Lorsque je regarde de plus près ma vie et celle de ma mère, je pense qu'il est temps de trouver des voies nouvelles pour combattre la pauvreté. Dans notre société prospère, il est inacceptable que des hommes survivent de manière humainement dégradante.

Si nous n'avons pas dans cette riche Europe la volonté et le courage de combattre les causes de la pauvreté, s'il est possible que dans la si riche Allemagne, plus de vingt hommes et femmes meurent de froid durant l'hiver 92/93, alors je me demande ce qu'il adviendra des pauvres dans les pays du tiers monde.

Pour mener un combat significatif contre la pauvreté en Europe et dans le monde entier, on ne peut éviter de faire le bilan de plus de quarante années de lutte durant lesquelles ce fléau a été principalement expliqué comme un manque financier.

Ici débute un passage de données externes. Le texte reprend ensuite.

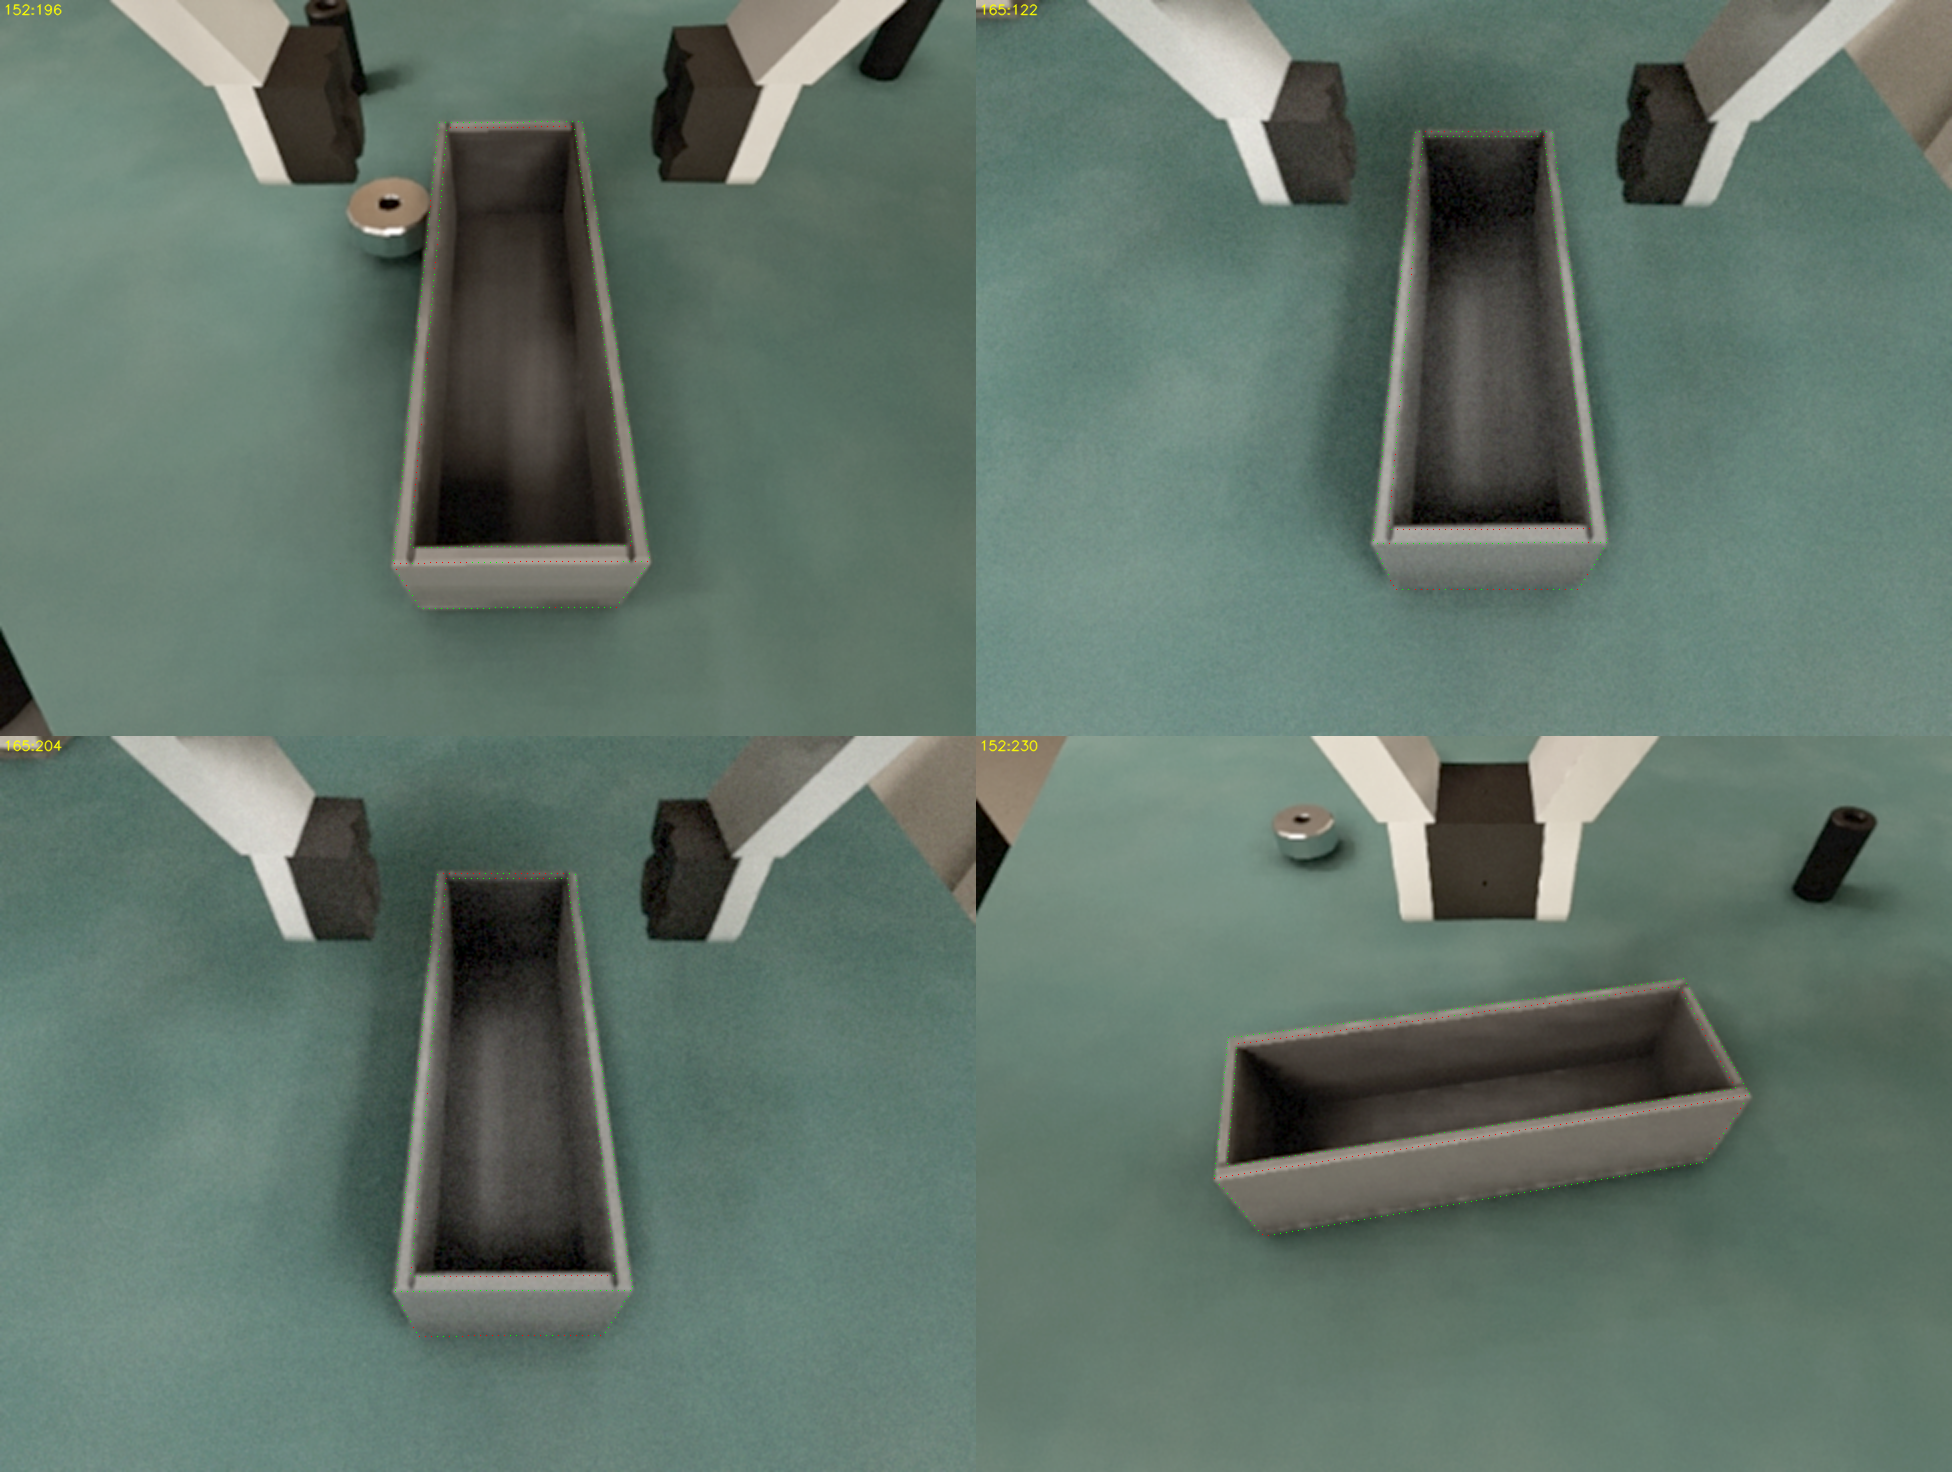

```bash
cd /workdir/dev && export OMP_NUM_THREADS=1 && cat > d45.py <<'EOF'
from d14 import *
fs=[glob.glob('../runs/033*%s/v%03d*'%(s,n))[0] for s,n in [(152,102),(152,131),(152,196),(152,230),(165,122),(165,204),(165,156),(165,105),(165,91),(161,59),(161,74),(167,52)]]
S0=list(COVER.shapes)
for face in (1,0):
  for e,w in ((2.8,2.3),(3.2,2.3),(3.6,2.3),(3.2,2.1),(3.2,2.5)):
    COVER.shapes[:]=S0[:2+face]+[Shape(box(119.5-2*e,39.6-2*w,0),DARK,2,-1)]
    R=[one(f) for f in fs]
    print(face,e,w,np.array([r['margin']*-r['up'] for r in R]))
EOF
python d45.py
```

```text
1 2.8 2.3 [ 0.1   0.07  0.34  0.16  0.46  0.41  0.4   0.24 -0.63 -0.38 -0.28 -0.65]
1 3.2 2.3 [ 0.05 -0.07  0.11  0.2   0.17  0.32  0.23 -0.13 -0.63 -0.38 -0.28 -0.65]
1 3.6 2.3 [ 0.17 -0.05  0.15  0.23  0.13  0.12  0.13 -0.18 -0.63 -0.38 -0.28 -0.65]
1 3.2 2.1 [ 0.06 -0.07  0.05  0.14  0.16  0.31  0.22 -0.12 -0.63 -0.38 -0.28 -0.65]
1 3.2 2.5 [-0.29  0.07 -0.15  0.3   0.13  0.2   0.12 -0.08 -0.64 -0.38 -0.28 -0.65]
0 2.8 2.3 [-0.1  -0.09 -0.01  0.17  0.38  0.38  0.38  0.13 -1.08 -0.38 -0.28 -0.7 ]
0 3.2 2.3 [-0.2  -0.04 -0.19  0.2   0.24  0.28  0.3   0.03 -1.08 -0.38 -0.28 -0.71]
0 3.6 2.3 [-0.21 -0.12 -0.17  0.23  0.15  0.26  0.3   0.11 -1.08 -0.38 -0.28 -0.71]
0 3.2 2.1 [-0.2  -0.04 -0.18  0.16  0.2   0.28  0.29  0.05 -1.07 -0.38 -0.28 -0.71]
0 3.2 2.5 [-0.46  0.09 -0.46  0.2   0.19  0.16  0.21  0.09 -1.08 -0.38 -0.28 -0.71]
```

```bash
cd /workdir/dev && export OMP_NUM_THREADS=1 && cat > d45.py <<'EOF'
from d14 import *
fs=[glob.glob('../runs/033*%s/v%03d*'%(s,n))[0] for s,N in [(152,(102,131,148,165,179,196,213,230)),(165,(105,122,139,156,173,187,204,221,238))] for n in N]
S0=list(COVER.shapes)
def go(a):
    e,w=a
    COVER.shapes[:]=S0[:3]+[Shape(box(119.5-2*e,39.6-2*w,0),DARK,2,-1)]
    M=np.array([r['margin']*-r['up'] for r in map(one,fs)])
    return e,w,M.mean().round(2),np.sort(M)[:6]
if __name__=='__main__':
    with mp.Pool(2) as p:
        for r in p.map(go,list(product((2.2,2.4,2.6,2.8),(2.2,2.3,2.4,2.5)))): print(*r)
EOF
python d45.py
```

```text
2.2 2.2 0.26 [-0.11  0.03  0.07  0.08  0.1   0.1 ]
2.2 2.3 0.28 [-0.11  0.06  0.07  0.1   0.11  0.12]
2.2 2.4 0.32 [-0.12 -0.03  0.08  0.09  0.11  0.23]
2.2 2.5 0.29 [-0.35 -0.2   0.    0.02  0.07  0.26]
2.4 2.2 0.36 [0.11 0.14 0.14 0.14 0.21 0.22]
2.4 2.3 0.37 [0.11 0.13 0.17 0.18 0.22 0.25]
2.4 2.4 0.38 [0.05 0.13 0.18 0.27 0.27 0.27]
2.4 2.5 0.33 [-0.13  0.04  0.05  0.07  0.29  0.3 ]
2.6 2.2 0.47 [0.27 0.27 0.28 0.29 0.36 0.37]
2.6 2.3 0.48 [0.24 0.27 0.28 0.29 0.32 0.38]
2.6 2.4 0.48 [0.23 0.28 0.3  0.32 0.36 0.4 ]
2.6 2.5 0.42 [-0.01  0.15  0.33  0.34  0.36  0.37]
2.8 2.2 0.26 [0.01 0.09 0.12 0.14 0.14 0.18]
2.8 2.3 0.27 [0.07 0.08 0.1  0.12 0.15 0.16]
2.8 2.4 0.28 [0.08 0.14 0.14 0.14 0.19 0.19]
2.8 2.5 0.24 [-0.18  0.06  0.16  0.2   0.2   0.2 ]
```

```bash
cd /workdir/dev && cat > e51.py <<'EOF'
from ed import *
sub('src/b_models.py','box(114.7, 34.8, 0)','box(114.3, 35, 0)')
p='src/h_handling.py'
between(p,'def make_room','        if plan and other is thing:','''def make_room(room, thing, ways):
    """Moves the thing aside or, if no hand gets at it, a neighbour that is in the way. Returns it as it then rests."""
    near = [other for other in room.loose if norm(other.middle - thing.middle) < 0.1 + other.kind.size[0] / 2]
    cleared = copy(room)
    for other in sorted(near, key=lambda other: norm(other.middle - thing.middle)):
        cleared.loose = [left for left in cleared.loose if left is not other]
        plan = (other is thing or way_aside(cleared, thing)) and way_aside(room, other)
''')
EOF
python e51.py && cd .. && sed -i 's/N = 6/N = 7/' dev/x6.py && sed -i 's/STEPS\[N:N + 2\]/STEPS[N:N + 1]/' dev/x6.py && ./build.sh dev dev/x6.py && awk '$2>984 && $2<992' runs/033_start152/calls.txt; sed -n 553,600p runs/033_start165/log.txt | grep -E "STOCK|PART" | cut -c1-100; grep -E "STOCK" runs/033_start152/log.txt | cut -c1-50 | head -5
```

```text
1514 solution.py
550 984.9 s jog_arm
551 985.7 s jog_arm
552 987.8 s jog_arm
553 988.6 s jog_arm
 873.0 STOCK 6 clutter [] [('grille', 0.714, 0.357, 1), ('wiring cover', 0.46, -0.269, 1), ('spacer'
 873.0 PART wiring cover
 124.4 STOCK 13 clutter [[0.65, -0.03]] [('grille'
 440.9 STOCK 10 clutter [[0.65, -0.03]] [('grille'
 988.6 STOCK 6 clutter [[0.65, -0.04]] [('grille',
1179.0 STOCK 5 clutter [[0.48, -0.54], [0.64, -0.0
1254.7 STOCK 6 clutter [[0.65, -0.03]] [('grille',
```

En regardant attentivement les faits, la conclusion s'impose que d'une aide financière - si nécessaire soit-elle - il faut en arriver à une compréhension plus profonde des problèmes. Cette conclusion découle du vécu quotidien d'hommes qui ont grandi dans la pauvreté, qui y vivent ou qui en sont menacés.

Le travail avec le Mouvement familial ATD Quart Monde, ce que nous entendons, ce que nous voyons, ce que nous vivons nous confrontent constamment aux mêmes réalités, inséparables les unes des autres et toutes caractéristiques de la pauvreté.

Ainsi la pauvreté, c'est le chômage de longue durée, le fait d'être sans abri ou de vivre en habitat précaire, l'absence de sécurité financière mais aussi et avant tout une formation insuffisante - je ne pense pas uniquement à la formation scolaire mais plus à la formation qui fait de l'homme un citoyen responsable et autonome. Mais c'est aussi l'angoisse face à la vie, l'absence de confiance dans les autorités, le fait d'être confiné dans un rôle et, ce qui est le plus grave et par conséquent particulièrement important, le fait de perdre ses droits car plus personne n'y fait attention. On devient un marginal au ban de la société.

Derrière tous ces aspects se cachent des expériences que l'on doit accepter. Un combat significatif contre la pauvreté n'est possible que si l'on tient compte de ces expériences vécues. Le Parlement européen, dans sa résolution du 11 mars 1993, est d'avis que seule une participation illimitée des personnes défavorisées aux travaux, à la mise en œuvre et à l'estimation des réformes qui leur sont destin‚es est apte à en garantir le succès.

Ce que j'ai vécu depuis la prime enfance a marqué mon existence entière. J'ai encore aujourd'hui des difficultés à vivre malgré un travail bien rémunéré et je ne peux toujours pas garantir à ma famille une sécurité à long terme car, mise à part la sécurité financière actuelle, tout me manque. Je vis toujours avec le sentiment omniprésent d'être dépendant des autres, de ne jamais pouvoir être sûr car on n'a pas le droit d'être comme les autres, d'être regardés comme eux.

Quand moi et, avec moi, plusieurs milliers de familles essayons de bâtir des fondements stables à notre existence et à l'avenir de nos enfants, nous échouons simplement parce que cela n'intéresse que nous.